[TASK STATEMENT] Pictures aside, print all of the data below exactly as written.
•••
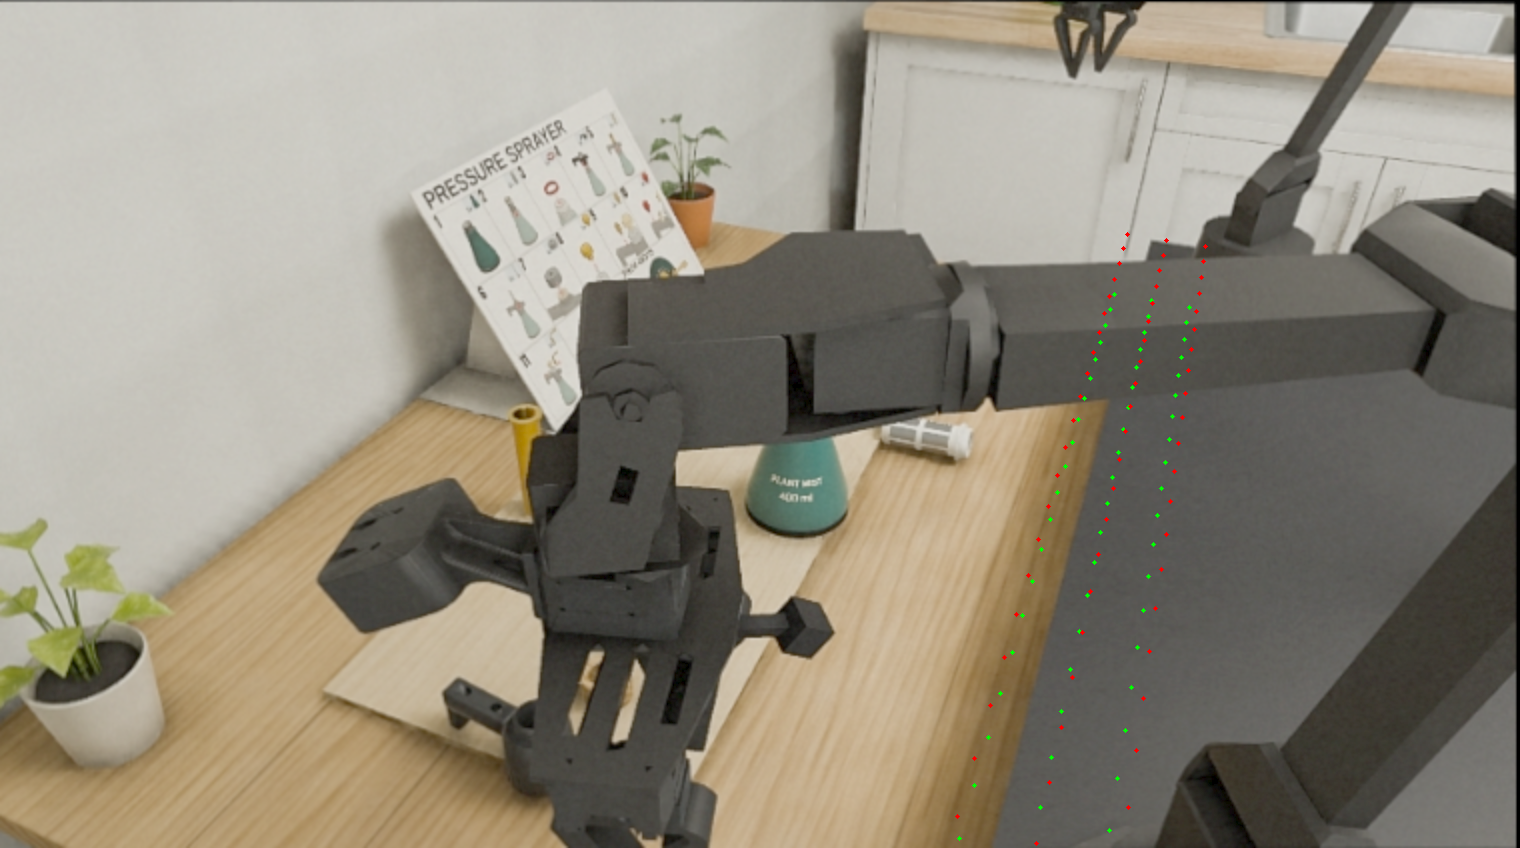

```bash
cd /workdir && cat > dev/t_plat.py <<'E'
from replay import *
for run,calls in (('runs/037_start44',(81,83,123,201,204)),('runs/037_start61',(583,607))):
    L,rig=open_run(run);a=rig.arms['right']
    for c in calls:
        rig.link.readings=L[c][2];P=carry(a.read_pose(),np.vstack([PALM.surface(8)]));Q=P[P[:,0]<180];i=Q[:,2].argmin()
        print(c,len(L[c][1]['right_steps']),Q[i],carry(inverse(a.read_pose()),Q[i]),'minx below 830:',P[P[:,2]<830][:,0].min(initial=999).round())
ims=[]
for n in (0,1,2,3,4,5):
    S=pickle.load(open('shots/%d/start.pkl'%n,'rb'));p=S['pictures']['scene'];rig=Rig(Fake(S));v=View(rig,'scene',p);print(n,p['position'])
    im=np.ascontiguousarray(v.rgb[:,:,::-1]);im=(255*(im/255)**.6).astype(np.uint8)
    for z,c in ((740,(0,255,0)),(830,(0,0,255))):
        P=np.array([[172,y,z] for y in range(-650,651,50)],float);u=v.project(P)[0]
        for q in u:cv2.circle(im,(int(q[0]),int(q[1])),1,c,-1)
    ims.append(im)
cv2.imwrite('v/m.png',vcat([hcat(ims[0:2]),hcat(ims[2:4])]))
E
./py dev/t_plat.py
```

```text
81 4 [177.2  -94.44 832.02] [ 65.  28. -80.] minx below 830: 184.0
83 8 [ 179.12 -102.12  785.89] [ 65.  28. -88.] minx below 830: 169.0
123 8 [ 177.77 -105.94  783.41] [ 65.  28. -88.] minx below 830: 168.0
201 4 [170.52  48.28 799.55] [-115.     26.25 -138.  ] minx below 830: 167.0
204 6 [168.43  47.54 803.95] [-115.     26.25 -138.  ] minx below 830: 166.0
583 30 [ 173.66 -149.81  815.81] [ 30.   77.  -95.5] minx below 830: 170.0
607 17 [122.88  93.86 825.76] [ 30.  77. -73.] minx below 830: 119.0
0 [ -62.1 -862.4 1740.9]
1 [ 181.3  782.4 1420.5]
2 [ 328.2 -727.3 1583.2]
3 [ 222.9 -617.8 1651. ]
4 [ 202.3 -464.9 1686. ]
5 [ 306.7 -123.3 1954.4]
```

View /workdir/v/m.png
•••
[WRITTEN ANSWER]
```bash
cd /workdir && cat > dev/t_plat.py <<'E'
from replay import *
for run,calls in (('runs/037_start44',(81,83,123,201,204)),('runs/037_start61',(583,607))):
    L,rig=open_run(run);a=rig.arms['right']
    for c in calls:
        rig.link.readings=L[c][2];P=carry(a.read_pose(),np.vstack([PALM.surface(8)]));Q=P[P[:,0]<180];i=Q[:,2].argmin()
        print(c,len(L[c][1]['right_steps']),Q[i],carry(inverse(a.read_pose()),Q[i]),'minx below 830:',P[P[:,2]<830][:,0].min(initial=999).round())
ims=[]
for n in (0,1,2,3,4,5):
    S=pickle.load(open('shots/%d/start.pkl'%n,'rb'));p=S['pictures']['scene'];rig=Rig(Fake(S));v=View(rig,'scene',p);print(n,p['position'])
    im=np.ascontiguousarray(v.rgb[:,:,::-1]);im=(255*(im/255)**.6).astype(np.uint8)
    for z,c in ((740,(0,255,0)),(830,(0,0,255))):
        P=np.array([[172,y,z] for y in range(-650,651,50)],float);u=v.project(P)[0]
        for q in u:cv2.circle(im,(int(q[0]),int(q[1])),1,c,-1)
    ims.append(im)
cv2.imwrite('v/m.png',vcat([hcat(ims[0:2]),hcat(ims[2:4])]))
E
./py dev/t_plat.py
```

```text
81 4 [177.2  -94.44 832.02] [ 65.  28. -80.] minx below 830: 184.0
83 8 [ 179.12 -102.12  785.89] [ 65.  28. -88.] minx below 830: 169.0
123 8 [ 177.77 -105.94  783.41] [ 65.  28. -88.] minx below 830: 168.0
201 4 [170.52  48.28 799.55] [-115.     26.25 -138.  ] minx below 830: 167.0
204 6 [168.43  47.54 803.95] [-115.     26.25 -138.  ] minx below 830: 166.0
583 30 [ 173.66 -149.81  815.81] [ 30.   77.  -95.5] minx below 830: 170.0
607 17 [122.88  93.86 825.76] [ 30.  77. -73.] minx below 830: 119.0
0 [ -62.1 -862.4 1740.9]
1 [ 181.3  782.4 1420.5]
2 [ 328.2 -727.3 1583.2]
3 [ 222.9 -617.8 1651. ]
4 [ 202.3 -464.9 1686. ]
5 [ 306.7 -123.3 1954.4]
```

View /workdir/v/m.png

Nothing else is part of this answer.